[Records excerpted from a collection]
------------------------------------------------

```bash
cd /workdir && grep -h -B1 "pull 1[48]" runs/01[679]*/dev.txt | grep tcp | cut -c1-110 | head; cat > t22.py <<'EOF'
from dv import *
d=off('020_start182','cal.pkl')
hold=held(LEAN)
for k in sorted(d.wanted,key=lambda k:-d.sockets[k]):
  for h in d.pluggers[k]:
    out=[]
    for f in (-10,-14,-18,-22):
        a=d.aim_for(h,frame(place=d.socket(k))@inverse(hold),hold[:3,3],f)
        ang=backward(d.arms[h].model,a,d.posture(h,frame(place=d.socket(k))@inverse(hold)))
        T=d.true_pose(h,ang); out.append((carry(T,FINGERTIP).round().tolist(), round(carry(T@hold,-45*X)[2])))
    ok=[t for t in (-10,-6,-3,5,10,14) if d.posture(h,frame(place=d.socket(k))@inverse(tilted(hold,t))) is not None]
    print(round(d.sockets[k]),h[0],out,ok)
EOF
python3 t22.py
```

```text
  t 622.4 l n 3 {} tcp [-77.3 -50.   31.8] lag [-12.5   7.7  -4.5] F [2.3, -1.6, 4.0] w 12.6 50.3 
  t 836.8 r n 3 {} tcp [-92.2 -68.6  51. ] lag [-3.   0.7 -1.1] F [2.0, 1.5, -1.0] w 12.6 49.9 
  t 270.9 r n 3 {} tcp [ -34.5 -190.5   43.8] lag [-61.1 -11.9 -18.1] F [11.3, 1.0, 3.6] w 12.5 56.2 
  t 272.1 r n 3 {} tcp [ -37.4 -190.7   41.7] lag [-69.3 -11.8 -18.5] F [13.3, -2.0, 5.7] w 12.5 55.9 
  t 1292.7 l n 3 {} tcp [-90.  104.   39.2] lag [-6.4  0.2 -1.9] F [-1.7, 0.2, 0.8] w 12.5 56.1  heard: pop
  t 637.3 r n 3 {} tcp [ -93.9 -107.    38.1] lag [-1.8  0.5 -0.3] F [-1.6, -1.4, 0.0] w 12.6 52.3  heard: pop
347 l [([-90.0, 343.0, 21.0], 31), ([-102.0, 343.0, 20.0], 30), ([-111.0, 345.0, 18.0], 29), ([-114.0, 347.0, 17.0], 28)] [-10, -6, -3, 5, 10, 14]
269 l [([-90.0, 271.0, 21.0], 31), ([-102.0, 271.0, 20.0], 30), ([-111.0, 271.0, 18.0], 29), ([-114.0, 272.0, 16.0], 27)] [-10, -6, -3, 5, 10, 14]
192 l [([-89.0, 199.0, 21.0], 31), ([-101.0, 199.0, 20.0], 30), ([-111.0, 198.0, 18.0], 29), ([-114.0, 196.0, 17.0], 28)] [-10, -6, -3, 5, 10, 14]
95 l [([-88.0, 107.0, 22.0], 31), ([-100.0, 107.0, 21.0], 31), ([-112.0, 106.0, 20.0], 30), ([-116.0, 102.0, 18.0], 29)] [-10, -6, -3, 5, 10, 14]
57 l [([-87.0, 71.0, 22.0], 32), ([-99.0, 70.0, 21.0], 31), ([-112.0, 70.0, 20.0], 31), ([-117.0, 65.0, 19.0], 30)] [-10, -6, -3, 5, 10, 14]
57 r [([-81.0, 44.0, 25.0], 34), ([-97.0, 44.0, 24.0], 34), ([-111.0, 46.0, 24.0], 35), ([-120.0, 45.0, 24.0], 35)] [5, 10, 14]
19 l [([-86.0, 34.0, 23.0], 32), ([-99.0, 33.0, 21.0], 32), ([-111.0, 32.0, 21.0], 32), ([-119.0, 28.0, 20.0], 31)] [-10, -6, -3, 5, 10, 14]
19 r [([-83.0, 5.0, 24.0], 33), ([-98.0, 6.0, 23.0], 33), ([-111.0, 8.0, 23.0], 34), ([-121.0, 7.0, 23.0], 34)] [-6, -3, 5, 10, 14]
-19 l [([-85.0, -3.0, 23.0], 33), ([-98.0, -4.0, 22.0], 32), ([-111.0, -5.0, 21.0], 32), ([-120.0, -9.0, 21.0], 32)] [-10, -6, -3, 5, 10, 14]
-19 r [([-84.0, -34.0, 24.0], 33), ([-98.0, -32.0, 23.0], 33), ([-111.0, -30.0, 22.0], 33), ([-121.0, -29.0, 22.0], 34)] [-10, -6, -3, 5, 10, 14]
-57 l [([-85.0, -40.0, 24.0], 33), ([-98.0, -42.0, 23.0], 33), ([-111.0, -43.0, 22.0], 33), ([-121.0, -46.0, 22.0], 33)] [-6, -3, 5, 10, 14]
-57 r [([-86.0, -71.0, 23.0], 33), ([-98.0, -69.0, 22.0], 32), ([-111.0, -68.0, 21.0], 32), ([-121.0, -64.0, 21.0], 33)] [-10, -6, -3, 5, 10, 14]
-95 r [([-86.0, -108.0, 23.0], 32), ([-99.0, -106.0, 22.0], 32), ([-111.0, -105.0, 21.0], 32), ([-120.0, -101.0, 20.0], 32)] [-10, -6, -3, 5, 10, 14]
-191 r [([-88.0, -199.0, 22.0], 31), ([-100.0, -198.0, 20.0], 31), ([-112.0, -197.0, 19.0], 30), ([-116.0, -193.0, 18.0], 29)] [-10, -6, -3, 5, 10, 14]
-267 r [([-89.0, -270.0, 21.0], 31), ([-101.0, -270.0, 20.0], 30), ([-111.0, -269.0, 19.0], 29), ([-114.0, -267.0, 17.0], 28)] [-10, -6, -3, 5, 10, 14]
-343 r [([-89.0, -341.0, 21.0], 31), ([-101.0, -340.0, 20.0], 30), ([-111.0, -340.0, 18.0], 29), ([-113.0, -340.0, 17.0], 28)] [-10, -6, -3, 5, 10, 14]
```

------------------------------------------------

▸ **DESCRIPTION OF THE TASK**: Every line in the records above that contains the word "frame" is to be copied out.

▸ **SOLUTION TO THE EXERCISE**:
        a=d.aim_for(h,frame(place=d.socket(k))@inverse(hold),hold[:3,3],f)
        ang=backward(d.arms[h].model,a,d.posture(h,frame(place=d.socket(k))@inverse(hold)))
    ok=[t for t in (-10,-6,-3,5,10,14) if d.posture(h,frame(place=d.socket(k))@inverse(tilted(hold,t))) is not None]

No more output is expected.